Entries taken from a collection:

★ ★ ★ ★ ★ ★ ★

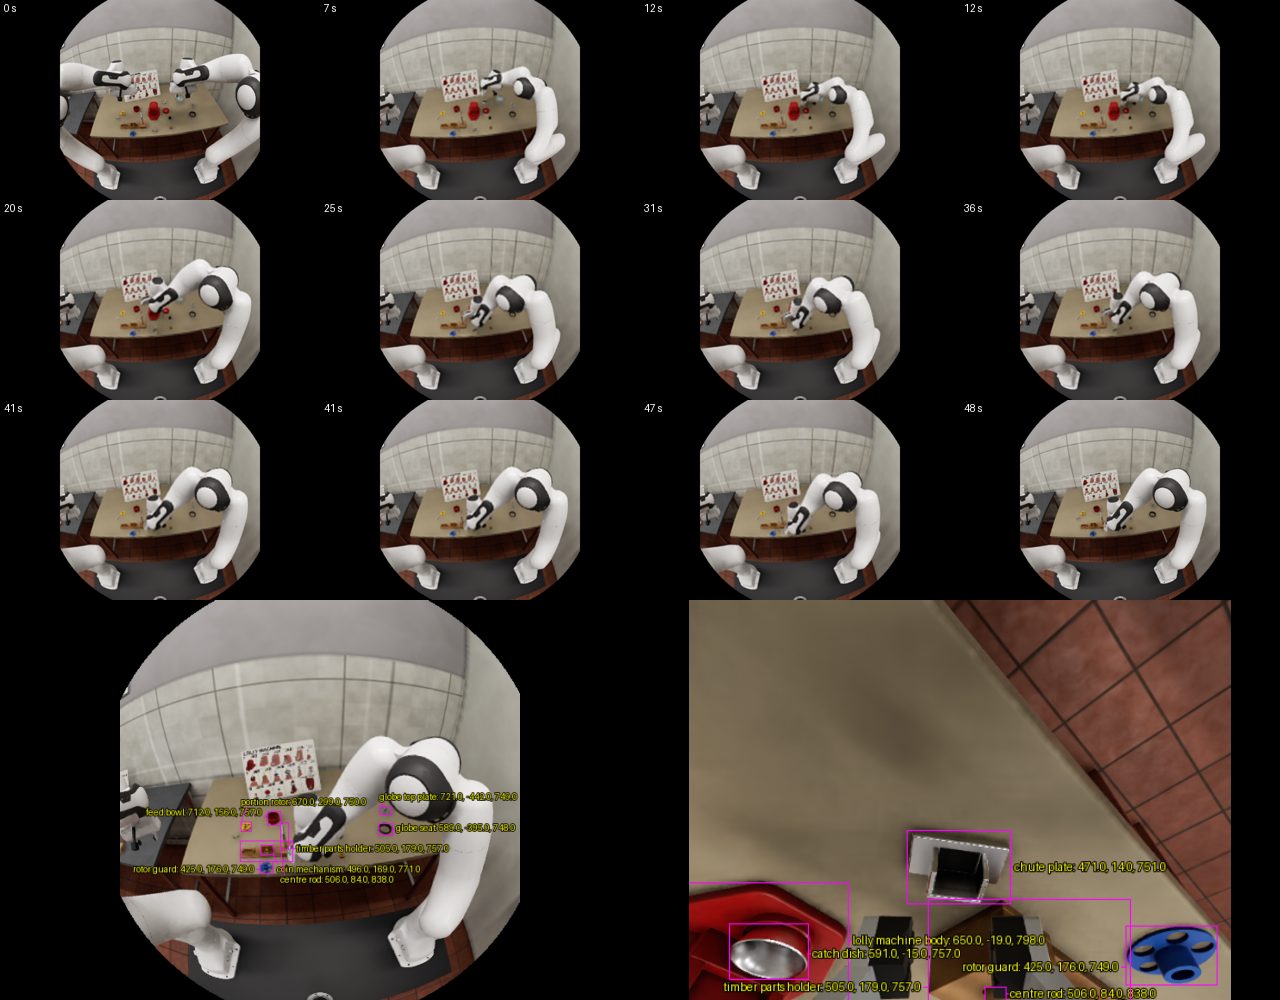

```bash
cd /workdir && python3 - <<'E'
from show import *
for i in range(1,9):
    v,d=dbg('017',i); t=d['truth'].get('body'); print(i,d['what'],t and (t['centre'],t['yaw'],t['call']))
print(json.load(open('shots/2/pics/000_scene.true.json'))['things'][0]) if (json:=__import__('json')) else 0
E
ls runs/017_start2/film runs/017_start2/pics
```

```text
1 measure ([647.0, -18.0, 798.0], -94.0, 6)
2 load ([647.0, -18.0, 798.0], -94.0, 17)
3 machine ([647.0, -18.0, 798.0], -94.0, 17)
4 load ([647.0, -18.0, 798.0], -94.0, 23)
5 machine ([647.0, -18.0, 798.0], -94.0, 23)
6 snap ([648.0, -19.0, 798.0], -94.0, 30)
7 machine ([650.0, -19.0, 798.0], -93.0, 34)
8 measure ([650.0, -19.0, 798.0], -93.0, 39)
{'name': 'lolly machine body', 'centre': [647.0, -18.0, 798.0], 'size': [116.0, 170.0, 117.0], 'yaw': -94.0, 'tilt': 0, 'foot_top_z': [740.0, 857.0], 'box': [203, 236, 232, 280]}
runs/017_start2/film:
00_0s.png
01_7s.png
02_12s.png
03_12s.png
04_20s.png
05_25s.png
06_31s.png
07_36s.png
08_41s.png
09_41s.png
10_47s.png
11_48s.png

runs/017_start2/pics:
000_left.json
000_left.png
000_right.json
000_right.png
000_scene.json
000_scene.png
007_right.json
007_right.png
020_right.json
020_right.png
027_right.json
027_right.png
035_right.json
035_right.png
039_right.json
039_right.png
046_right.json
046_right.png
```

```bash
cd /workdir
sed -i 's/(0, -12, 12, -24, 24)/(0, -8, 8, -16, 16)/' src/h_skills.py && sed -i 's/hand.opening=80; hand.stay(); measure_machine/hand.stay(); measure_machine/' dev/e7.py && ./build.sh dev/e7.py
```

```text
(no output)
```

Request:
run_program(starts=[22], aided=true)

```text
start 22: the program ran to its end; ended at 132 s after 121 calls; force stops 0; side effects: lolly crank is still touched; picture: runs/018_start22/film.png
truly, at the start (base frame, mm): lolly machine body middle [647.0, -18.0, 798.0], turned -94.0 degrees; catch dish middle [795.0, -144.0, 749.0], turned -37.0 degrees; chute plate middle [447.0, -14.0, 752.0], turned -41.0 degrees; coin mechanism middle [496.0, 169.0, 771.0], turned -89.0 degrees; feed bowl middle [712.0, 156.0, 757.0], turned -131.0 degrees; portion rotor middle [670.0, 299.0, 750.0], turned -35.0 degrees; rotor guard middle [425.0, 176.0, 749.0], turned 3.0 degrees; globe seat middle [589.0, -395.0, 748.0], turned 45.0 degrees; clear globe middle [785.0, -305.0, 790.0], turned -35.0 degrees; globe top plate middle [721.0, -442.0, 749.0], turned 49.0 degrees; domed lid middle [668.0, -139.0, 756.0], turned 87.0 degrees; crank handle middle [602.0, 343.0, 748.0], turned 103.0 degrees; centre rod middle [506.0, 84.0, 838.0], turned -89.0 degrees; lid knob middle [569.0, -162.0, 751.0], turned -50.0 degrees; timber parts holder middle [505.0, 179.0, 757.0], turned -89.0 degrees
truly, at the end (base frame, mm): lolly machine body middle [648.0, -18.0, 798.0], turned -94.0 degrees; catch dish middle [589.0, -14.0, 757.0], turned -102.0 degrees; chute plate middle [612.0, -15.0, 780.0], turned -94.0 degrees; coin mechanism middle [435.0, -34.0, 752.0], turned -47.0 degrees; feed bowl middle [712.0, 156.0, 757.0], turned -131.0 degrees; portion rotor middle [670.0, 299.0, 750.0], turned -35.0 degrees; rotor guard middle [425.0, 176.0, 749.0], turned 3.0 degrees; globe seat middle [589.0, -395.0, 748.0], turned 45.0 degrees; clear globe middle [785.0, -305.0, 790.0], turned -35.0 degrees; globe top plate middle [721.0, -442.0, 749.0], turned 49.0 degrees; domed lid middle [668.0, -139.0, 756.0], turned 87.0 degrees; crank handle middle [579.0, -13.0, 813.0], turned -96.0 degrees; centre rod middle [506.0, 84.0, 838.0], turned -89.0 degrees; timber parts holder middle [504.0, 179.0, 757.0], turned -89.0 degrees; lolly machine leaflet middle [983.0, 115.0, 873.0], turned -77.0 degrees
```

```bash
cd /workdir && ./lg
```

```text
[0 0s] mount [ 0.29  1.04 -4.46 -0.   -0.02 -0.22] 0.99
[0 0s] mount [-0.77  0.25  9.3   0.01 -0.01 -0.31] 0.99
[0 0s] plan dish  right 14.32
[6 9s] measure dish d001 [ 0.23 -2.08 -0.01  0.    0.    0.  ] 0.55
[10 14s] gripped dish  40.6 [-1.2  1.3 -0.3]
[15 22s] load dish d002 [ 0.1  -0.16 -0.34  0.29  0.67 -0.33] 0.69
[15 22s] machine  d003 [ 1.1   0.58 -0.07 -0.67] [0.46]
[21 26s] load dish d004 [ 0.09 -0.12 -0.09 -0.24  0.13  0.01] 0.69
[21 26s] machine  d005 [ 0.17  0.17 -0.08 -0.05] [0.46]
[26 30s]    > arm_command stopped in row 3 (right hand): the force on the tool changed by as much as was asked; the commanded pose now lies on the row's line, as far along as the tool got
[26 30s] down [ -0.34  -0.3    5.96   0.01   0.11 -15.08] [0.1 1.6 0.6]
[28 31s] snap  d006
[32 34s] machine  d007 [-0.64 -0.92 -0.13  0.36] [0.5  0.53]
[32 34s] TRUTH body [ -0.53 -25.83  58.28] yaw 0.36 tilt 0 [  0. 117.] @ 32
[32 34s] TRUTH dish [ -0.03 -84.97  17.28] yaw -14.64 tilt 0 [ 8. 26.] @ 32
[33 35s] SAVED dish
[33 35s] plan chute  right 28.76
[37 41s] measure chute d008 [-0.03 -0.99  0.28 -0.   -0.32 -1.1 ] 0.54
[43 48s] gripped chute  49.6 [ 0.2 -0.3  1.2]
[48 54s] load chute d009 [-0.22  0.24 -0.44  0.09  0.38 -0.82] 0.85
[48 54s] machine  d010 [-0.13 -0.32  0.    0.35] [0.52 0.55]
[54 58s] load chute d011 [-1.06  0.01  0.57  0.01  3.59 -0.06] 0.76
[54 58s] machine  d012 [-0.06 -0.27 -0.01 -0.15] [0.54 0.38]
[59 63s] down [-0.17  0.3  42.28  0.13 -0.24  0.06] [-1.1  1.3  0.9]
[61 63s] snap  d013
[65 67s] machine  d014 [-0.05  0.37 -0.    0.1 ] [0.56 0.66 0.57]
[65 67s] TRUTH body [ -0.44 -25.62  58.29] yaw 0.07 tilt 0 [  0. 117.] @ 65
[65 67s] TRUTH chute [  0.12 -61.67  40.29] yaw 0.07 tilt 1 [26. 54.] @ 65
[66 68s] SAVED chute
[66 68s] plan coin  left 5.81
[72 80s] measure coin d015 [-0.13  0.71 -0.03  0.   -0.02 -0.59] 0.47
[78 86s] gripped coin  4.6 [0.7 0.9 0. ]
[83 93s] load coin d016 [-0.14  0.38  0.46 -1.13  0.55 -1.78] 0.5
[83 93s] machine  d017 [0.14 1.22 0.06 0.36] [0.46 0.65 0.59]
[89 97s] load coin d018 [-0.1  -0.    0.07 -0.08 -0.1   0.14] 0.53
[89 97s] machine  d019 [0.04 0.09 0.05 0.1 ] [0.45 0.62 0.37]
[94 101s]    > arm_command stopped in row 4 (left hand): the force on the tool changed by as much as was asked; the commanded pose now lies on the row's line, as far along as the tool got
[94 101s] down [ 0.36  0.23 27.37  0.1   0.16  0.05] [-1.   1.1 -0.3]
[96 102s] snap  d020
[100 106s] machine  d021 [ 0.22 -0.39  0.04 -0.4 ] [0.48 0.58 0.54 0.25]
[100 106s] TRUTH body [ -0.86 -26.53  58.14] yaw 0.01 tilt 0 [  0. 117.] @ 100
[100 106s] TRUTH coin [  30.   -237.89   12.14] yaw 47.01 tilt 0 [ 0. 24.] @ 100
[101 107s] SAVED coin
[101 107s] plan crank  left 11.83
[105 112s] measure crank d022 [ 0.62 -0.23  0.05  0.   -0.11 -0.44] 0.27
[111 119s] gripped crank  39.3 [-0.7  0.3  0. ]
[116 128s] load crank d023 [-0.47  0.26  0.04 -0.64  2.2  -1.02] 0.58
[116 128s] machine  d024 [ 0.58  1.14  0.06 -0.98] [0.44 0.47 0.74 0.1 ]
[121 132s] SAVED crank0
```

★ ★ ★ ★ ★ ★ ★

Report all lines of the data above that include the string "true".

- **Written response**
print(json.load(open('shots/2/pics/000_scene.true.json'))['things'][0]) if (json:=__import__('json')) else 0
run_program(starts=[22], aided=true)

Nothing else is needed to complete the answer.